The trial had been scheduled to start this morning with jury selection and opening statements.

THE DELAWARE JUDGE overseeing a voting machine company’s $1.6 billion defamation lawsuit against Fox News says he is delaying the start of the trial until tomorrow.

He did not cite a reason last night.

The trial, which has drawn international interest, had been scheduled to start this morning with jury selection and opening statements.

The case centres on whether Fox defamed Dominion Voting Systems by spreading false claims that the company rigged the 2020 presidential election to prevent former president Donald Trump’s re-election.

Records produced as part of the lawsuit show that many of the network’s hosts and executives did not believe the allegations but aired them anyway.

Claire Bischoff, a Dominion spokesperson, said the company would have no comment on the trial delay, as did Fox Corp, which is being sued along with Fox News. Representatives of the network did not return a request for comment.

In his statement, Delaware Superior Court judge Eric Davis said only that the trial, including jury selection, would be continued until Tuesday and that he would announce the delay in court today.

That is when Fox News executives and the network’s star hosts were scheduled to begin answering for their role in spreading doubt about the 2020 presidential election and creating the gaping wound that remains in America’s democracy.

Jurors hearing the lawsuit filed against Fox by Dominion Voting Systems would have to answer a specific question: Did Fox defame the voting machine company by airing bogus stories alleging that the election was rigged against then-president Donald Trump, even as many at the network privately doubted the false claims being pushed by Trump and his allies?

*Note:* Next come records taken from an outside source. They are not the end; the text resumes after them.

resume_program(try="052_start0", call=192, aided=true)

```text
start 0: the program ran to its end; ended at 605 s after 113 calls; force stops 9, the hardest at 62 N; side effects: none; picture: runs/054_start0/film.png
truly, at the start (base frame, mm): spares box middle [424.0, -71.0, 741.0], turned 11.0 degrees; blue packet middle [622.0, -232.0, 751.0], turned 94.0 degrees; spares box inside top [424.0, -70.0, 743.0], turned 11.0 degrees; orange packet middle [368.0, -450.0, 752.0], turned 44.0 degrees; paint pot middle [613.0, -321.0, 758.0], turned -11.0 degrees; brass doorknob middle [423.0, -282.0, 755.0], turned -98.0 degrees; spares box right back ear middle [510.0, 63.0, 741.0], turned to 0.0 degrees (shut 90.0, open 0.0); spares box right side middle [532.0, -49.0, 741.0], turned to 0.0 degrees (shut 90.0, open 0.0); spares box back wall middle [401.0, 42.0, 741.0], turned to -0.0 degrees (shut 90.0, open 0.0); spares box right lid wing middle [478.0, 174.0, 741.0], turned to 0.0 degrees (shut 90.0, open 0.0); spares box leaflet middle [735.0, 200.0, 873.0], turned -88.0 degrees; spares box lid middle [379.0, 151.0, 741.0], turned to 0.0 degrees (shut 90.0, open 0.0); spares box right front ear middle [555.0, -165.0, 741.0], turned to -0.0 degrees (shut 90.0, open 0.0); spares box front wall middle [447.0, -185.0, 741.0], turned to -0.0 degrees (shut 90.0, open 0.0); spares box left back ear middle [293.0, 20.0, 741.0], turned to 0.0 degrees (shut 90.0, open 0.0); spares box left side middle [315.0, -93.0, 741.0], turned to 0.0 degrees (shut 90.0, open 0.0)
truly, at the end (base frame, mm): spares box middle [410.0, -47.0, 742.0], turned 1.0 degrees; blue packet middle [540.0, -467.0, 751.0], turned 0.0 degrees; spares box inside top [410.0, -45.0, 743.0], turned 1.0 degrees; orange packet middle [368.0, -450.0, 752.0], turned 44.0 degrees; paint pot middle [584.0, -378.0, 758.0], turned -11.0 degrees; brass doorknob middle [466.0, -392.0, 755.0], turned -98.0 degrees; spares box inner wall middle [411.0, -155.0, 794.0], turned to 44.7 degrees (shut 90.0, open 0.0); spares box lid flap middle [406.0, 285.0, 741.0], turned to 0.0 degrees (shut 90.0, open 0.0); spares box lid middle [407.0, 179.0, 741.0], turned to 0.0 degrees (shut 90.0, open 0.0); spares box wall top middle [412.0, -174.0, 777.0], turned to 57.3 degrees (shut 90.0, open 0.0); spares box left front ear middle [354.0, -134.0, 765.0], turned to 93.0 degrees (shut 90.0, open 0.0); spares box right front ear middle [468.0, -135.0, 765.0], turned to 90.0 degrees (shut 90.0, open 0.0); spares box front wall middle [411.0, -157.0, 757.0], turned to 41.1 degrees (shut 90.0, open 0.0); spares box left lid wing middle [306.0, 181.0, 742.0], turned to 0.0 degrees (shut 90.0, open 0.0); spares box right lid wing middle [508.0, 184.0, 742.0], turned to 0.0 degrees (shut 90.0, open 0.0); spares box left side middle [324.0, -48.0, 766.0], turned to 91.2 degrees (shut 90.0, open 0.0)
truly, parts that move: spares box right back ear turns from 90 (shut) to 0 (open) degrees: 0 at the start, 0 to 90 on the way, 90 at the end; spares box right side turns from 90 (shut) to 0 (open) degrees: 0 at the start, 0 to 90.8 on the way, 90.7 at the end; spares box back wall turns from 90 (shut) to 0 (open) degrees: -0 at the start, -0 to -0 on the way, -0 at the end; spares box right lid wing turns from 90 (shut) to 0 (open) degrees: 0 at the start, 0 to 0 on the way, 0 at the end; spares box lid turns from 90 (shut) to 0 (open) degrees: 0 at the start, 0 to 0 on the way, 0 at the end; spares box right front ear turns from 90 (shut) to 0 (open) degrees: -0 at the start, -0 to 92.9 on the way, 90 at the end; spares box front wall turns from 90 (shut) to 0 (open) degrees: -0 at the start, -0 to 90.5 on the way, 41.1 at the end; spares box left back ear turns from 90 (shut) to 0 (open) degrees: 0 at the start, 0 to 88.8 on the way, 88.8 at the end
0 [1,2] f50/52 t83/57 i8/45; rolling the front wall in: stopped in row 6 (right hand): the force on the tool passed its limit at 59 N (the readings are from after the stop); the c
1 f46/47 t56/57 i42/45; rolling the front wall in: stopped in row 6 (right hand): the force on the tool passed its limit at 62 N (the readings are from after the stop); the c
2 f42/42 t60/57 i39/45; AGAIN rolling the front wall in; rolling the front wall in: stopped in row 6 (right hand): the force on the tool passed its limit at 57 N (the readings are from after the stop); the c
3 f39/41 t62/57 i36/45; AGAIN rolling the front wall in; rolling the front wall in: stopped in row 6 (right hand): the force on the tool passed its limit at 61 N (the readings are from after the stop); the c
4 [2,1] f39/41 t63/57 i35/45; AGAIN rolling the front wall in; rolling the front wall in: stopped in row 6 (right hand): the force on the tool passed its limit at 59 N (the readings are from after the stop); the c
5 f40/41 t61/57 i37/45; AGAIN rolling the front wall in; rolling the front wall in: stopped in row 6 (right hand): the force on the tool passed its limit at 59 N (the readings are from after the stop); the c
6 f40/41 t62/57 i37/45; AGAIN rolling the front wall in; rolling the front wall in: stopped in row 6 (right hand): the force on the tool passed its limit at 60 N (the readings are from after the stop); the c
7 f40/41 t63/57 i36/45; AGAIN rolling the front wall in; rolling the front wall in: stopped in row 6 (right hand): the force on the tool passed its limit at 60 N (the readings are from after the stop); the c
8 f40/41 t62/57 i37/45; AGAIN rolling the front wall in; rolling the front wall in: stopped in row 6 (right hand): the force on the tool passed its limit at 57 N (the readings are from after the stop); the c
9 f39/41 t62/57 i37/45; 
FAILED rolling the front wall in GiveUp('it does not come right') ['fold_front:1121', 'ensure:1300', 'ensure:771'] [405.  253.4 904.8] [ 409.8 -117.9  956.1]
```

Yet the broader context looms large. A trial would test press freedom and the reputation of conservatives’ favourite news source.

It also would illuminate the flow of misinformation that helped spark the 6 January, 2021, insurrection at the US Capitol and continues to fuel Trump’s hopes to regain power in 2024.

Fox News stars Tucker Carlson and Sean Hannity and founder Rupert Murdoch are among the people who had been expected to testify.

Barring a settlement, opening statements are now scheduled tomorrow.